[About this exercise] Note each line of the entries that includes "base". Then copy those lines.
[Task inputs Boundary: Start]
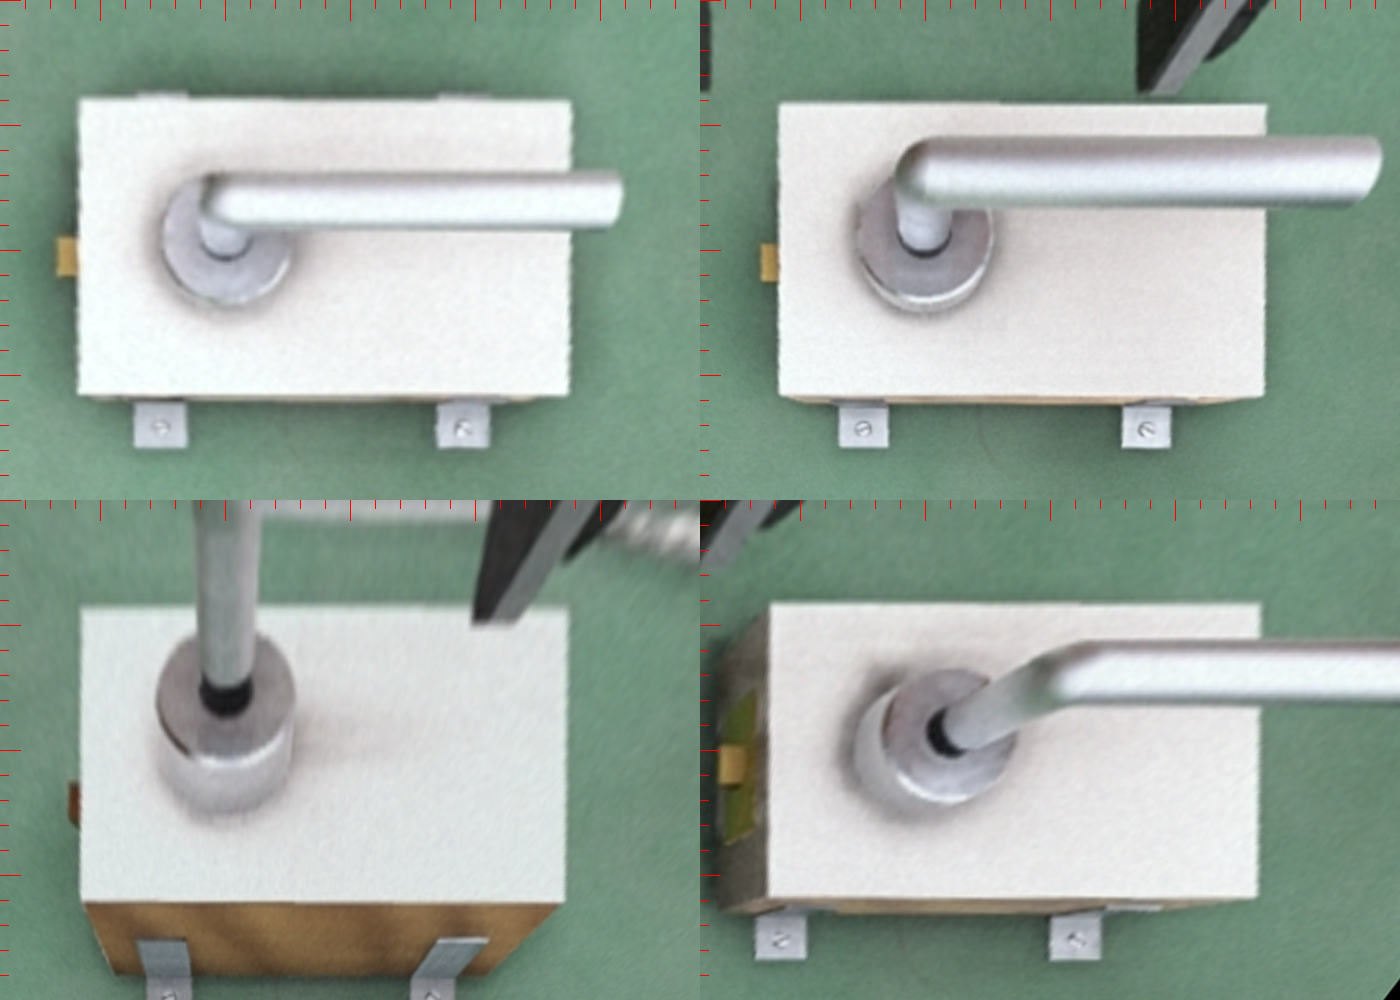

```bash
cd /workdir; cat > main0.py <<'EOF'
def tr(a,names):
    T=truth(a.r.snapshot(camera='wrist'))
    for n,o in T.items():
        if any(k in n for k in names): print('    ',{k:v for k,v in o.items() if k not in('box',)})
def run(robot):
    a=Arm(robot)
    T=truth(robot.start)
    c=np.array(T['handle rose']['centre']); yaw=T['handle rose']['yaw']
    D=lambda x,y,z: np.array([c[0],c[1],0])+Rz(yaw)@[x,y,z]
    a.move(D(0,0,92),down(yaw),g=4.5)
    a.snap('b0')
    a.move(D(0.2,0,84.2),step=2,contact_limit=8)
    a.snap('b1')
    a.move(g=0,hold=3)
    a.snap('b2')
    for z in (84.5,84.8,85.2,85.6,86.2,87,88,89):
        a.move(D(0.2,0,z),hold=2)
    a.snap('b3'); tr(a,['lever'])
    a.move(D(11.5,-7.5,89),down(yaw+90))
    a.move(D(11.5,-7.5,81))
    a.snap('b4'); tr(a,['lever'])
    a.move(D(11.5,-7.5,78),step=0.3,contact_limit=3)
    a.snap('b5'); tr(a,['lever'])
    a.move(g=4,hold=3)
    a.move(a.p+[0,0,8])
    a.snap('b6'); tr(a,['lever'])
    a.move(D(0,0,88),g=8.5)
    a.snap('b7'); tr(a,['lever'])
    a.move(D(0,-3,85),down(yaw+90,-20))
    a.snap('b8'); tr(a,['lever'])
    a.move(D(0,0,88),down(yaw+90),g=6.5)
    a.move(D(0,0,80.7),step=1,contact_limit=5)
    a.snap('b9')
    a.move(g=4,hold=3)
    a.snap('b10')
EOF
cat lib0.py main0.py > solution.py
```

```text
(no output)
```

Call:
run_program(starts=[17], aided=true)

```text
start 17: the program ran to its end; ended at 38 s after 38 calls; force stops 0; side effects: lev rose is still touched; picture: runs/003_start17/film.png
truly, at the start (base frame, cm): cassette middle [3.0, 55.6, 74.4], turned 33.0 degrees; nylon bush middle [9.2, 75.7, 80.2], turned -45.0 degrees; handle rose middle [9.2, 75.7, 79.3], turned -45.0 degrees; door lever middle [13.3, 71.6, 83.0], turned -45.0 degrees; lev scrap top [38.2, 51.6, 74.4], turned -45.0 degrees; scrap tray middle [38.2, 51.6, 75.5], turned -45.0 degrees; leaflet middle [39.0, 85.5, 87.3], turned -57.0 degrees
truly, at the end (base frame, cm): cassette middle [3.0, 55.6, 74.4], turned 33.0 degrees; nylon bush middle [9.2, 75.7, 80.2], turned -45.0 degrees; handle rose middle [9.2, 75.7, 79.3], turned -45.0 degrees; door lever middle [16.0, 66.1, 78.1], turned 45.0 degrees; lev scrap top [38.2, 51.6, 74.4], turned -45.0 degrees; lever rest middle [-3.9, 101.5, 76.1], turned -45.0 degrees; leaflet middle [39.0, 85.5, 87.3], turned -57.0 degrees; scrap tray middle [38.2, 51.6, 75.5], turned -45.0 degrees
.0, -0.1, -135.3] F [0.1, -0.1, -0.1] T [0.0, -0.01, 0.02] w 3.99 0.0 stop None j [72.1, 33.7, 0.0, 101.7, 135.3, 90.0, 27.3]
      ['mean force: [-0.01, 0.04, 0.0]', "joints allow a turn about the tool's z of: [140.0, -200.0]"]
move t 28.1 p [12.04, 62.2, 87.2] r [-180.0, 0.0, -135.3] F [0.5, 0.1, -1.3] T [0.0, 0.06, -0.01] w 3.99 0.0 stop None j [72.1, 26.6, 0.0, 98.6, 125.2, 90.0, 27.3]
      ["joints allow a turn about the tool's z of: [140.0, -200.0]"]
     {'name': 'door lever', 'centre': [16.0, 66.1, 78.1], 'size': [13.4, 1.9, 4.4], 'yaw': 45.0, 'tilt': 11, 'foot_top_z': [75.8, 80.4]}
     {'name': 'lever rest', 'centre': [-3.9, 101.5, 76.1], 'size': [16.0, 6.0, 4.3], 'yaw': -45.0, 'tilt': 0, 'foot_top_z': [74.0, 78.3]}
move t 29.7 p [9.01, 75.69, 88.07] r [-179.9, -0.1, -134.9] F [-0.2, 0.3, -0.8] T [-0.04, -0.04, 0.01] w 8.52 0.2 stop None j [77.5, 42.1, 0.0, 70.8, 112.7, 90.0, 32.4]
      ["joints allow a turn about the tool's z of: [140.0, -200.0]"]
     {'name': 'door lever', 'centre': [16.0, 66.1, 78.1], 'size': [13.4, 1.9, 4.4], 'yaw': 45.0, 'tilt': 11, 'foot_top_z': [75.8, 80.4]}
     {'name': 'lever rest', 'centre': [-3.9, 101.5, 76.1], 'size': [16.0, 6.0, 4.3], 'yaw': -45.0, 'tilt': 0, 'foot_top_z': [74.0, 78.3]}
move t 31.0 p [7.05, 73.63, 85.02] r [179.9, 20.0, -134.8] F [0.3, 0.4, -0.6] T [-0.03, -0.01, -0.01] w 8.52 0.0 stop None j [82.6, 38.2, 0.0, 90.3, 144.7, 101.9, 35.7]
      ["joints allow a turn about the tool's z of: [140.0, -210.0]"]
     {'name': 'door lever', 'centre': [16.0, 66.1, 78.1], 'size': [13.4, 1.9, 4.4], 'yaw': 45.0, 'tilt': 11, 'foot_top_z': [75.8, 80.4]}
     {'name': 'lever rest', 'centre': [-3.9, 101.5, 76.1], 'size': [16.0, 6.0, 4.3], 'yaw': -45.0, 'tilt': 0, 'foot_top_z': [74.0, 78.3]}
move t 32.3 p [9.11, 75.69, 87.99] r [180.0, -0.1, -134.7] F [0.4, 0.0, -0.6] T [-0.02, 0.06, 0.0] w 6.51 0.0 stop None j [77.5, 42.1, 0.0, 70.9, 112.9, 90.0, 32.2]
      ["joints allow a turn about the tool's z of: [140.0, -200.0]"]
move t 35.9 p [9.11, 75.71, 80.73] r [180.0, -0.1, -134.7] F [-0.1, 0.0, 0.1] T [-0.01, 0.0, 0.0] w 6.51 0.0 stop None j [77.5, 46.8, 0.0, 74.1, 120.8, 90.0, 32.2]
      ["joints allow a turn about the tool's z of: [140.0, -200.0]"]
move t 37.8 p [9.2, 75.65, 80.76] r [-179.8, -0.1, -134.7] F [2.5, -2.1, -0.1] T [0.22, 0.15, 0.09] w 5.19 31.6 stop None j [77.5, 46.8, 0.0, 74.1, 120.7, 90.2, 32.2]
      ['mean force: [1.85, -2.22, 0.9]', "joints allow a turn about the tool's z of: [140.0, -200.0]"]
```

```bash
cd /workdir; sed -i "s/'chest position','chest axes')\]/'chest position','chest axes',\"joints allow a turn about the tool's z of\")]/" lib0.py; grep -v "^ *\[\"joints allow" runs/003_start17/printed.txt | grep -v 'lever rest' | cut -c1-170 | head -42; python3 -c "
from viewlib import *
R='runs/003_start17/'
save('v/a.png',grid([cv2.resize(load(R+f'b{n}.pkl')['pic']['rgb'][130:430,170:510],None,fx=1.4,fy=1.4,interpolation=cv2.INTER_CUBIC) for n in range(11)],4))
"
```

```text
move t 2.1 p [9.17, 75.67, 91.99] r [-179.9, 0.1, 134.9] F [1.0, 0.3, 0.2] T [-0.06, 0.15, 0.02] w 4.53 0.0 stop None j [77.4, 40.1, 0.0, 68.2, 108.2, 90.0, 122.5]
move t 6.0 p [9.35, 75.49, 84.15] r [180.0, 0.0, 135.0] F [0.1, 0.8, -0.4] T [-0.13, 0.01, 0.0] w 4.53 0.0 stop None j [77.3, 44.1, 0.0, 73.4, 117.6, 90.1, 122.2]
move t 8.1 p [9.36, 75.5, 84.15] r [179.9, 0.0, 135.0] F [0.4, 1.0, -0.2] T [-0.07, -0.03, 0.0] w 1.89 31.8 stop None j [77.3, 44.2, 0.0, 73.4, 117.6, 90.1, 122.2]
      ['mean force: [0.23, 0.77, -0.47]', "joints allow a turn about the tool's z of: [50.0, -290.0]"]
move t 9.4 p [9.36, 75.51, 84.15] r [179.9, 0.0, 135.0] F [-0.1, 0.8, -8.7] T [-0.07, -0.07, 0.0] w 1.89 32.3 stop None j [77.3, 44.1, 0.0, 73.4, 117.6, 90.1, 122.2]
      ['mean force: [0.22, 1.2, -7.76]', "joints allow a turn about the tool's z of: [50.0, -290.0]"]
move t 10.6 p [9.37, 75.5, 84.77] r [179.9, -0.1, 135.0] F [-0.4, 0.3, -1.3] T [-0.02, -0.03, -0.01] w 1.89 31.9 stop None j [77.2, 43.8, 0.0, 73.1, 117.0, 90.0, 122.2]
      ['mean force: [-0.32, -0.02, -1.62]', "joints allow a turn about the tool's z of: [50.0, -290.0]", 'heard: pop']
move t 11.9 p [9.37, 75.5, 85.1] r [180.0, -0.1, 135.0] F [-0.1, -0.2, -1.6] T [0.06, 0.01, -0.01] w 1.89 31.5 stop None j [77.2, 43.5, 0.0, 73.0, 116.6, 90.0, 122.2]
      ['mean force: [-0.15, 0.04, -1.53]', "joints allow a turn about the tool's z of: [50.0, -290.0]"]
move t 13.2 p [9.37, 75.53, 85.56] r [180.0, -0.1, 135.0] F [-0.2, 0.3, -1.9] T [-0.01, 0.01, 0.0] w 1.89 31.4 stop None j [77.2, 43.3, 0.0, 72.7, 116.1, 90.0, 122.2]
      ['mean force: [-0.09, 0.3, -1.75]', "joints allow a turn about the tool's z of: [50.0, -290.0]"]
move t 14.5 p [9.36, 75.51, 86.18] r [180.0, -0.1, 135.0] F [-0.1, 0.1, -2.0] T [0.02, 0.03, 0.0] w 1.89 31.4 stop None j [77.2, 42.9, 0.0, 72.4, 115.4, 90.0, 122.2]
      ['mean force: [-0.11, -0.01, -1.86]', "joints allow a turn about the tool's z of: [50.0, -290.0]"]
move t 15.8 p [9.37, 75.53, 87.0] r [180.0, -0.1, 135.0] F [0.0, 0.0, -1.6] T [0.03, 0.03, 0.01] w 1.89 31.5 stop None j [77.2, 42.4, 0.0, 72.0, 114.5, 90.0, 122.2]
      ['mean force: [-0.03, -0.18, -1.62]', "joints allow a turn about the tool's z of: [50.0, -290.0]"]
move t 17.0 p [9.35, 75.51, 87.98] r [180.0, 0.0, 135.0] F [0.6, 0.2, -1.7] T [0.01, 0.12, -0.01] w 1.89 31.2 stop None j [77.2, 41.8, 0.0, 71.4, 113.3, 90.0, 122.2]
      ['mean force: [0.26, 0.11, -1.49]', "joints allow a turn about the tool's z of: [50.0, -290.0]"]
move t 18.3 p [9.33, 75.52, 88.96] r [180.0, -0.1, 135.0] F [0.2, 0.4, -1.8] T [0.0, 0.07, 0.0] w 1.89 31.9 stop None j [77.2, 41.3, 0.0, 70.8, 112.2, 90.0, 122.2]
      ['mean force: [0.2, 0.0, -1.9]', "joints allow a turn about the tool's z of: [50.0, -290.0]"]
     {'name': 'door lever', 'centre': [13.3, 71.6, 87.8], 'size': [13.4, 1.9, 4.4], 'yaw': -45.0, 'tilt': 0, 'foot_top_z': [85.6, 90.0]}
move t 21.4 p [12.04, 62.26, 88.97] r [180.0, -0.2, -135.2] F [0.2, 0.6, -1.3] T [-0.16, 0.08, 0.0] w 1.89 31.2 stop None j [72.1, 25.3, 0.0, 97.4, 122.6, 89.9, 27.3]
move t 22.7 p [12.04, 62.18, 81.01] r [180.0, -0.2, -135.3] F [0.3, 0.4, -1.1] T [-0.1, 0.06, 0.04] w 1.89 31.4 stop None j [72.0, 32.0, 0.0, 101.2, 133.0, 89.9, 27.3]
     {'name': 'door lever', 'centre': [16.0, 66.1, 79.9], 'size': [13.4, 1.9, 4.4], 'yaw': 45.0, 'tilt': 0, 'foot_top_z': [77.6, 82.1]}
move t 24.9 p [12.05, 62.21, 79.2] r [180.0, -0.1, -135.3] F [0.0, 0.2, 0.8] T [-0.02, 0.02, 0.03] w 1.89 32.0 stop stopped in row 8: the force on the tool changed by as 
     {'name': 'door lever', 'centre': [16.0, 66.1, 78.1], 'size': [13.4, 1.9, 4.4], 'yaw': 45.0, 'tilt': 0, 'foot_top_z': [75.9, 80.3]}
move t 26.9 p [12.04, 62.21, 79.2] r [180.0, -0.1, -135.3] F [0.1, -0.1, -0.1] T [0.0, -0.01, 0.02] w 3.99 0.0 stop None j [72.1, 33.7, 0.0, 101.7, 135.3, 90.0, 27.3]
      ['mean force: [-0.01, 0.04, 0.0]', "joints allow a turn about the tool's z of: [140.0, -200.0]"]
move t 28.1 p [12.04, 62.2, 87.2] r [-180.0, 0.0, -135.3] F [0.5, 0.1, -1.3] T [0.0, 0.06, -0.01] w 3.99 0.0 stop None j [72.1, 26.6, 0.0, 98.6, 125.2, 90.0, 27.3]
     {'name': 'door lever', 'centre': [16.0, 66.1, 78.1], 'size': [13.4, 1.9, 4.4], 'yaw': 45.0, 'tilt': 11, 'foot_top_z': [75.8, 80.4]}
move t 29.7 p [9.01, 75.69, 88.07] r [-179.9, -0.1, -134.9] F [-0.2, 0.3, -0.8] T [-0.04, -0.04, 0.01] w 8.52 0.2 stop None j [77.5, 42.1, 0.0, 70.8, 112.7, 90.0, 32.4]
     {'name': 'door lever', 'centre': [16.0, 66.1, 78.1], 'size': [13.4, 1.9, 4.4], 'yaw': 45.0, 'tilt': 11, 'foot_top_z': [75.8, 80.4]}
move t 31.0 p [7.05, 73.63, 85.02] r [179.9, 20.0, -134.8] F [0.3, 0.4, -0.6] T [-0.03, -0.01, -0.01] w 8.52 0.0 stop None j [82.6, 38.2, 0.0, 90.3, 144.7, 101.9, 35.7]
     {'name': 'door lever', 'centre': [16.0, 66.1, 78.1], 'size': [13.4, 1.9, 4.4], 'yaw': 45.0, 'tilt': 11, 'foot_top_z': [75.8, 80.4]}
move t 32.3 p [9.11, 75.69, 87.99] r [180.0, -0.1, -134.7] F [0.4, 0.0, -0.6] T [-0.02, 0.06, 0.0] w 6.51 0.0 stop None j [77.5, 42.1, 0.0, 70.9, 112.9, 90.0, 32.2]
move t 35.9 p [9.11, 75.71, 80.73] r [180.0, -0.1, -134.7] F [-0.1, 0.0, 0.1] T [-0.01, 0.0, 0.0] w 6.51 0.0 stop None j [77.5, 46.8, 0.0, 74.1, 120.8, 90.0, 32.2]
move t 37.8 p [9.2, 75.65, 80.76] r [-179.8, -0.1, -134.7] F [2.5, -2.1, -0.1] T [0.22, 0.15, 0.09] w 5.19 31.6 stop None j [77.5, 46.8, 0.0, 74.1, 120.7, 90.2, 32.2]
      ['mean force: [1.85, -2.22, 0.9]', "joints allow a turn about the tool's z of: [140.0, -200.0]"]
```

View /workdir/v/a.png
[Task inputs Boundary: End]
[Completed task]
truly, at the start (base frame, cm): cassette middle [3.0, 55.6, 74.4], turned 33.0 degrees; nylon bush middle [9.2, 75.7, 80.2], turned -45.0 degrees; handle rose middle [9.2, 75.7, 79.3], turned -45.0 degrees; door lever middle [13.3, 71.6, 83.0], turned -45.0 degrees; lev scrap top [38.2, 51.6, 74.4], turned -45.0 degrees; scrap tray middle [38.2, 51.6, 75.5], turned -45.0 degrees; leaflet middle [39.0, 85.5, 87.3], turned -57.0 degrees
truly, at the end (base frame, cm): cassette middle [3.0, 55.6, 74.4], turned 33.0 degrees; nylon bush middle [9.2, 75.7, 80.2], turned -45.0 degrees; handle rose middle [9.2, 75.7, 79.3], turned -45.0 degrees; door lever middle [16.0, 66.1, 78.1], turned 45.0 degrees; lev scrap top [38.2, 51.6, 74.4], turned -45.0 degrees; lever rest middle [-3.9, 101.5, 76.1], turned -45.0 degrees; leaflet middle [39.0, 85.5, 87.3], turned -57.0 degrees; scrap tray middle [38.2, 51.6, 75.5], turned -45.0 degrees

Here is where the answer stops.